Economie/Emploi
Plan communal pour l’emploi et la formation
L'année 2008 restera dans les annales de l'Histoire financière et économique de ce début de XXIe siècle. Un mot nouveau est entré dans le langage courant : « subprime », crédit hypothécaire à taux variable majoré. Ce type de crédit est à l'origine d'un véritable « tsunami » qui s'est abattu en cette fin d'année 2008 sur les bourses du monde entier. Espérons, mais il ne faut pas être naïf, que le monde politique et économique saura retenir les leçons de cette catastrophe.
Tout d'abord, un bref rappel des faits.
Tout débuta, vous le savez, aux Etats-Unis. Pour relancer une machine économique qui donnait des signes d'essoufflement, la Banque Fédérale américaine baissa ses taux directeurs qui atteignirent un plancher historiquement bas. C'était l'époque du crédit facile, mais du crédit piège puisque à taux variable. De nombreux ménages américains saisirent l'occasion « empoisonnée » de contracter un emprunt hypothécaire pour enfin acquérir leur logement. Lorsque les taux remontèrent, beaucoup furent dans l'incapacité de faire face à leurs obligations.

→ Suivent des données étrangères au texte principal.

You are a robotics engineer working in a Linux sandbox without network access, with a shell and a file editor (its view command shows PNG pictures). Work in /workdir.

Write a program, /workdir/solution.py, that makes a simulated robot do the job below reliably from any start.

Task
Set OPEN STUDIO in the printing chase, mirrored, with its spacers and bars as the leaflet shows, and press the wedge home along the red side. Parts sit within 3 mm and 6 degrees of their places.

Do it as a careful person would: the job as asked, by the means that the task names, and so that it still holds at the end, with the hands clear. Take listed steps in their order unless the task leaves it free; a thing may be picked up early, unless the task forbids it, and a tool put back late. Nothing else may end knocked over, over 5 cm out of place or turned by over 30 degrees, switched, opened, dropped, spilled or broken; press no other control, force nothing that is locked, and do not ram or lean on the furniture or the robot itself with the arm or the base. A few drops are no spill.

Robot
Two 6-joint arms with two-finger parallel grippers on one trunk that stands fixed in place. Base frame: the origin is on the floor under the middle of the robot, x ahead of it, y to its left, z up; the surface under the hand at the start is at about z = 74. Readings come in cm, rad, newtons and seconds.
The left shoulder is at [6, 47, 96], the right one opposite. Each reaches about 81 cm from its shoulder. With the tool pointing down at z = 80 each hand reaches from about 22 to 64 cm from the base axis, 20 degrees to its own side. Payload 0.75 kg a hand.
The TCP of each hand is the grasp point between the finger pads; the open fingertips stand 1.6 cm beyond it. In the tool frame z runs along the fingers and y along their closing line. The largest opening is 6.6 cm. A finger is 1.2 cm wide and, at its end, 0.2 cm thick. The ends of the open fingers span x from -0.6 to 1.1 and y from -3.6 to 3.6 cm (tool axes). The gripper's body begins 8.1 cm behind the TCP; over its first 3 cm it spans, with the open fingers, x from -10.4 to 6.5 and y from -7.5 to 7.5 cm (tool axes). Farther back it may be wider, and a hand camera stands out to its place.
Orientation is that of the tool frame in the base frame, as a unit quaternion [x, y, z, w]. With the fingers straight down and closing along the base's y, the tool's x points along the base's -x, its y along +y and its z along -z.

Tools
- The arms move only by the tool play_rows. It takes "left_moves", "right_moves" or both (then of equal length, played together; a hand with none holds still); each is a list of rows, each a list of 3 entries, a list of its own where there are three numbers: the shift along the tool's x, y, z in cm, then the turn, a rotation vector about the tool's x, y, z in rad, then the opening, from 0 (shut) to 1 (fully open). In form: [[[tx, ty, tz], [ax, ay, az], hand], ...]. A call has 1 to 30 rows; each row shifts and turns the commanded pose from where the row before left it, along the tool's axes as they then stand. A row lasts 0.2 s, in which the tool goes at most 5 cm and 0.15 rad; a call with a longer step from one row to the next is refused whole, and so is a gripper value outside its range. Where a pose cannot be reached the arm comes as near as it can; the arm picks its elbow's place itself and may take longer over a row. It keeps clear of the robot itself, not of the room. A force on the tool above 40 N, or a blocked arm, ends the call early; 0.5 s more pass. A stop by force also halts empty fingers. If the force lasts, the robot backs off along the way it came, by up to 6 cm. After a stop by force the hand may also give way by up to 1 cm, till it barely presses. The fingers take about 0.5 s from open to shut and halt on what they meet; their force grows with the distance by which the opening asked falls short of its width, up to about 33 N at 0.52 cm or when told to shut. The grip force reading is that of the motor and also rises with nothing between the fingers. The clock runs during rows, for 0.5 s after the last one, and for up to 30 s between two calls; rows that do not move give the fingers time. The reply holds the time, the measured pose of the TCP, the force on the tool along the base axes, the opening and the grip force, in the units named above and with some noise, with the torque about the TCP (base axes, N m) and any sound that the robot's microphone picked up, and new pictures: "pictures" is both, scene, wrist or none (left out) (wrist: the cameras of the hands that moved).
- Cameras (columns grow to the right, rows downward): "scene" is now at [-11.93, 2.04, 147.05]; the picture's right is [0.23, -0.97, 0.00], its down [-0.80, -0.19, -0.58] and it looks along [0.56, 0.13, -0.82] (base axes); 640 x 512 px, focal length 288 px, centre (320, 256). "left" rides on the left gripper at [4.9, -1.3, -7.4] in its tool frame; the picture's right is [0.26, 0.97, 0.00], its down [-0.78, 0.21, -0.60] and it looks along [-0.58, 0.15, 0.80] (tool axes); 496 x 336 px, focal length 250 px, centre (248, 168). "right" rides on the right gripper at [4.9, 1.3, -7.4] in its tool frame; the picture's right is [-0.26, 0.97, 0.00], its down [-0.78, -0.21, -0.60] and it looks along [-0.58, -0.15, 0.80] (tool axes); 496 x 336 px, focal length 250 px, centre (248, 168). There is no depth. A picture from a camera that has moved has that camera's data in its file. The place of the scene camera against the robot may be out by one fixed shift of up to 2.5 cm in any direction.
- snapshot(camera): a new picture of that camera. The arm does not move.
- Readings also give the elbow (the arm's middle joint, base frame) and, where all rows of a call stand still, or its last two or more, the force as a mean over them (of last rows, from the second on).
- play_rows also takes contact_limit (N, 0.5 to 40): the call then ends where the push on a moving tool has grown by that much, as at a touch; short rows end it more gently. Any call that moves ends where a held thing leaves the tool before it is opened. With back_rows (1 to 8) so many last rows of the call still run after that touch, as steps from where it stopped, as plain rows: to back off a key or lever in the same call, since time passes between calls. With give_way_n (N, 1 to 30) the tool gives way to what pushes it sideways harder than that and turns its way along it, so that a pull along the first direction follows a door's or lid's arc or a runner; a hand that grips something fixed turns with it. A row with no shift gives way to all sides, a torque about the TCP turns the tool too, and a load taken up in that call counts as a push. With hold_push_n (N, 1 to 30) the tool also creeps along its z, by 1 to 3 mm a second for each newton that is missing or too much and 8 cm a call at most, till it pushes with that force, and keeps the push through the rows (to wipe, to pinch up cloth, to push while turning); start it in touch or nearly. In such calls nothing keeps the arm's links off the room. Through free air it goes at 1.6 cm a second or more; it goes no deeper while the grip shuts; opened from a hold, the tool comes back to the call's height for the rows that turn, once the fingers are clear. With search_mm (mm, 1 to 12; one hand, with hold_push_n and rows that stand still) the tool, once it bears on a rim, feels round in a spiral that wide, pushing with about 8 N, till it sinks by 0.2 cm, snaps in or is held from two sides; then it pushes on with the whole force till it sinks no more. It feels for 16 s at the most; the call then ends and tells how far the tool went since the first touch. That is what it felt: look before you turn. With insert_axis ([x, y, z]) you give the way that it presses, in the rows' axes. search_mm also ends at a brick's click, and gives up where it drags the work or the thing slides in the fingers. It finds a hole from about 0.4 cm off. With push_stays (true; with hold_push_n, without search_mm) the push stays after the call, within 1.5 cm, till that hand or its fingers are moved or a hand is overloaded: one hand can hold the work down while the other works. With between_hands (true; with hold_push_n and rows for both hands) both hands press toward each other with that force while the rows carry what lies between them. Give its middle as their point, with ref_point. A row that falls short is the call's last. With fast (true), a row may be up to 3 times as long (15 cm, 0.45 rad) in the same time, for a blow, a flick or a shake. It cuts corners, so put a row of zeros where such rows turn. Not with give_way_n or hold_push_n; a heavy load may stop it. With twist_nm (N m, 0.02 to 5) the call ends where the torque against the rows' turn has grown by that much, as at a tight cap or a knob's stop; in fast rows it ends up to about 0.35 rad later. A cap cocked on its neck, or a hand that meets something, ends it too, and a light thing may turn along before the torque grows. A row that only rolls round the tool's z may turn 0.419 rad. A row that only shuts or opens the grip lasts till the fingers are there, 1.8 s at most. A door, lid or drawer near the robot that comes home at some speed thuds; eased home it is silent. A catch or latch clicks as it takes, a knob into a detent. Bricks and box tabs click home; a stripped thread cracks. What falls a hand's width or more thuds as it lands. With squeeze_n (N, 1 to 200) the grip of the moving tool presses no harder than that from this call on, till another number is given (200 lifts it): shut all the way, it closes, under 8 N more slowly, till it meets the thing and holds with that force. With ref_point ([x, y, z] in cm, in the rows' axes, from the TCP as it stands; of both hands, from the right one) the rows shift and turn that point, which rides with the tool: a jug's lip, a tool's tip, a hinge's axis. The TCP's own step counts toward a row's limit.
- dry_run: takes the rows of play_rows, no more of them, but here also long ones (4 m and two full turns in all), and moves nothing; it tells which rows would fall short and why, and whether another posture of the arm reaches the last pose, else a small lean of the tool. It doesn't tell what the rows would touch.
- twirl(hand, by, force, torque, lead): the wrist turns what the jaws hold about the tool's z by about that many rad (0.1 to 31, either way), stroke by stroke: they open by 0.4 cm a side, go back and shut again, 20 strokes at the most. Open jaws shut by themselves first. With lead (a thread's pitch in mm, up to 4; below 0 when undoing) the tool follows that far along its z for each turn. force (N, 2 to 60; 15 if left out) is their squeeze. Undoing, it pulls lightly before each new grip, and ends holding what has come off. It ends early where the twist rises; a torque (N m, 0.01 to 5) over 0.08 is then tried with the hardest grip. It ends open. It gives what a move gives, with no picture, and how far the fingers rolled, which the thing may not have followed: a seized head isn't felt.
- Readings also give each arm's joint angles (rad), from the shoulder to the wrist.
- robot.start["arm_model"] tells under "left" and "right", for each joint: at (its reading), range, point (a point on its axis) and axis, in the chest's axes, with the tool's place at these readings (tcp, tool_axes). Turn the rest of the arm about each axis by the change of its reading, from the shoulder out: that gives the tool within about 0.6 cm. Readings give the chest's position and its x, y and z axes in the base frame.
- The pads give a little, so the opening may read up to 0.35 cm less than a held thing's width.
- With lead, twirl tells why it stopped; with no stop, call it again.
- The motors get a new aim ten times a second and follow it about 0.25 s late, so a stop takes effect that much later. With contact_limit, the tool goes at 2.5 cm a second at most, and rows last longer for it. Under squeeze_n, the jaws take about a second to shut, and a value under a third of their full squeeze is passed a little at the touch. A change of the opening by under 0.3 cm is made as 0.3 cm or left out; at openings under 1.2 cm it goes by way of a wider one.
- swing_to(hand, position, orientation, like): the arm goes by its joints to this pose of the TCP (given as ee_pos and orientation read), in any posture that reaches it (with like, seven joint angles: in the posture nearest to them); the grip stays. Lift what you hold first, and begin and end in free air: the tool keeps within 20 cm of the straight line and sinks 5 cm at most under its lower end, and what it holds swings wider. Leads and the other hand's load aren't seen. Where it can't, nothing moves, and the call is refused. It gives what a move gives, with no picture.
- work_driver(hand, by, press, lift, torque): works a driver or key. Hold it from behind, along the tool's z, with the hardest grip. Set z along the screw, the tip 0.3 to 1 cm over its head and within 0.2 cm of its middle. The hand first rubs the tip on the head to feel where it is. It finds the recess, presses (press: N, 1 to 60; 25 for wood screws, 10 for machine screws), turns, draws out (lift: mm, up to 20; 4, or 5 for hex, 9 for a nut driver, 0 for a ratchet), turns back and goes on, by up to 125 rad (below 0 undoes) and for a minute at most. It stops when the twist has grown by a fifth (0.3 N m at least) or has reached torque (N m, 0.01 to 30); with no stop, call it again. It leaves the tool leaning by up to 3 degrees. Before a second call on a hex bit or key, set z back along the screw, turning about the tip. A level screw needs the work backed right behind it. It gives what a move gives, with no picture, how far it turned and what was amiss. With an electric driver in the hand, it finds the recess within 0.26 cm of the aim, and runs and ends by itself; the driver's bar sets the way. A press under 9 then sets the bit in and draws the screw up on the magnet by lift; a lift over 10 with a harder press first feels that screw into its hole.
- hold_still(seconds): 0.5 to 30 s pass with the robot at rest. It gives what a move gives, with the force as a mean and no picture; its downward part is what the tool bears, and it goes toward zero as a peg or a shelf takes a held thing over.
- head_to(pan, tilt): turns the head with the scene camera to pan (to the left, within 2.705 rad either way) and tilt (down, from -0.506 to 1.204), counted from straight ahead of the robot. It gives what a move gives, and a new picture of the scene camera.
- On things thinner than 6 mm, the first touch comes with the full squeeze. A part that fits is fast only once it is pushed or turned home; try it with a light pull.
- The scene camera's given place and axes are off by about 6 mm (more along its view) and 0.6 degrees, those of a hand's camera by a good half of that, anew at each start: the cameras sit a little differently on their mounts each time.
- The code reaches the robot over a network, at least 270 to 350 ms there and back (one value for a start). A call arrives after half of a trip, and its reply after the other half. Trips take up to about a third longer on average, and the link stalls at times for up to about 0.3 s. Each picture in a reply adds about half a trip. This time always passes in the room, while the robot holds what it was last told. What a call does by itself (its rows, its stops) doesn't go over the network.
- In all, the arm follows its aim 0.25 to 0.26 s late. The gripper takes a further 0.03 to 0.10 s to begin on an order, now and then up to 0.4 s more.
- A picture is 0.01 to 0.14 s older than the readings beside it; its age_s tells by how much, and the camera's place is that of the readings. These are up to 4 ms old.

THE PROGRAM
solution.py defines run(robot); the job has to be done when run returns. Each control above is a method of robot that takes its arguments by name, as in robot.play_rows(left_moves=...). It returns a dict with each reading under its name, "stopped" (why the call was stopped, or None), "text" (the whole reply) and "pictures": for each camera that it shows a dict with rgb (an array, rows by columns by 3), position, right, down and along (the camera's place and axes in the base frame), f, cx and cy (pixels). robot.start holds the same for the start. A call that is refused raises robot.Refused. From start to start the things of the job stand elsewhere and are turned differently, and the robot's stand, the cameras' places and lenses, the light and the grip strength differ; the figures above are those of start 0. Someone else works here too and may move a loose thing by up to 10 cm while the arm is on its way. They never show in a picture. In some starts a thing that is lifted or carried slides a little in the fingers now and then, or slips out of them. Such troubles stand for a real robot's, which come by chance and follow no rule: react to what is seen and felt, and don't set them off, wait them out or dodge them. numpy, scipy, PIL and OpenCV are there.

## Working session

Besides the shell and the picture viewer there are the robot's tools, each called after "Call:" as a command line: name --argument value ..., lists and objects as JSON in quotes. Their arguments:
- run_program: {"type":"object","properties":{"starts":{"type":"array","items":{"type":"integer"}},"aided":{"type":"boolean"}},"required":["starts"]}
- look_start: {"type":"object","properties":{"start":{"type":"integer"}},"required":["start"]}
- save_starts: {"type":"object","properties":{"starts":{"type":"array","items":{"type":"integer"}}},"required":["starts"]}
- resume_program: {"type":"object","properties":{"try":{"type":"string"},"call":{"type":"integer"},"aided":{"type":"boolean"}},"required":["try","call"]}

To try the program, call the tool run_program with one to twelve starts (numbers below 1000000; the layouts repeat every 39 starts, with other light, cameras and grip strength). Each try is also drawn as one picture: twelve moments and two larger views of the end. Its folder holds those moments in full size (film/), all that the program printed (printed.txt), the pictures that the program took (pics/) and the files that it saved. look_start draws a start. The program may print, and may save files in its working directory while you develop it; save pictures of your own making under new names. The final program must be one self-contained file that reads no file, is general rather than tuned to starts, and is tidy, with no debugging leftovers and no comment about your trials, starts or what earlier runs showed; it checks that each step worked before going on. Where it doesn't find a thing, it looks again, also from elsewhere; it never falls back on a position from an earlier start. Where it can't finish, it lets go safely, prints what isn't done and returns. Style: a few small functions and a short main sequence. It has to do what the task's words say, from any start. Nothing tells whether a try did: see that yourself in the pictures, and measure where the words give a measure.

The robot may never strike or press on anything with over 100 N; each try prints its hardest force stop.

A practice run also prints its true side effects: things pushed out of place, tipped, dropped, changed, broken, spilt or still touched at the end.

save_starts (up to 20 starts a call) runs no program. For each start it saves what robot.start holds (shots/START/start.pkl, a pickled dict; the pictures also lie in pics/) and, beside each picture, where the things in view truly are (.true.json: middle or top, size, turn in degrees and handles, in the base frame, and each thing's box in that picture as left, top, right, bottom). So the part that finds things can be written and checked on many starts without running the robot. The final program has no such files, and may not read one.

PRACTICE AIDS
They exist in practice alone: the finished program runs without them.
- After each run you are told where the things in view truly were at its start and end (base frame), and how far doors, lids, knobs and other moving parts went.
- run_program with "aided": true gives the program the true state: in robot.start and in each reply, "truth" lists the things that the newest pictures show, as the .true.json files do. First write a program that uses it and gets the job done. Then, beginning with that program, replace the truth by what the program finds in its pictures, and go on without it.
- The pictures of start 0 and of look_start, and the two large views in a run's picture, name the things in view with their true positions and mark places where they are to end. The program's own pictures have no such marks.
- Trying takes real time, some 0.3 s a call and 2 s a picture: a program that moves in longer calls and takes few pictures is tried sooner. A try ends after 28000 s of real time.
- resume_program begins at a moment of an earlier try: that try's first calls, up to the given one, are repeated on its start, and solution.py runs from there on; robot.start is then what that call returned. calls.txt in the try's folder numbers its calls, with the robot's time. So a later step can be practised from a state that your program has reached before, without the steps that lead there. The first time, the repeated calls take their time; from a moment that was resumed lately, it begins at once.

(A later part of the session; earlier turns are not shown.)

Des milliers de logements furent mis en vente, faisant du même coup s'effondrer le marché immobilier.
A ce premier souci s'en ajouta un second. En effet, les crédits hypothécaires accordés étaient tellement importants que certains opérateurs bancaires les avaient transformés en titres et en obligations financières, qui se diluèrent dans le marché. A leur tour, ces titres que plus personne ne savait isoler avec précision partirent en déliquescence à cause de la crise immobilière.
Les banques et institutions financières qui avaient ces titres en portefeuille de manière importante connurent assez rapidement d'immenses difficultés : Bear Stearns, Northern Rock, Lehman Brothers, Merryl Linch...
Quelques géants de la finance tombèrent en faillite, d'autres durent être soutenus par d'énormes injections d'argent public (transformation de ces titres pollués en dette publique). Le cercle vicieux était amorcé. En effet, les banques ne se firent plus confiance et il en résulta un tarissement du marché interbancaire. Conséquence logique, le crédit aux entreprises et aux ménages se contracta et la crise financière devint crise économique.
Aujourd'hui, les banques centrales et les gouvernements tentent vaille que vaille de relancer la machine. Et les plus libéraux parmi les économistes sont redevenus keynésiens, appelant au redémarrage par une politique de grands travaux initiés par les pouvoirs publics. Des taux redevenus intéressants devant y contribuer.
Quelles sont les conséquences de tout ceci sur la vie de notre commune?
- Comme dit plus haut, la persistance de taux bas est plutôt une bonne nouvelle pour notre dette communale. Il y a effectivement lieu de profiter des conditions favorables pour entreprendre des travaux. Par contre, la crise a également touché les institutions financières à participation belge. Dont DEXIA (le successeur du défunt Crédit Communal) dont les communes sont actionnaires au travers du Holding Communal. Nos dividendes seront donc revus à la baisse, même si le gouvernement wallon a pris la décision de partiellement compenser les pertes.
- Des taux débiteurs bas signifient évidemment aussi des taux créditeurs aussi bas. Nos placements rapporteront donc moins.
- Si le chômage s'installe, nos rentrées fiscales (surtout celles liées à l'IPP, Impôt des personnes physiques -) baisseront, même si cela se marquera dans les comptes avec quelques années de décalage.
- Si la crise perdure, la pauvreté s'installera. Les dépenses sociales vont croître, notamment l'intervention communale dans le budget de notre CPAS.
Un principe essentiel en économie est que tout phénomène, toute décision entraîne des répercussions en chaîne. Ce sont donc tous les acteurs qui sont touchés par cette crise, en ce compris les administrations publiques. C'est pourquoi le Collège a proposé au Conseil communal le vote d'un Plan pour l'Emploi et la Formation. Parce que nous estimons de notre devoir et de l'intérêt de tous d'apporter, en complémentarité avec les autres niveaux de pouvoir, notre modeste contribution à la lutte pour l'emploi qui s'annonce difficile.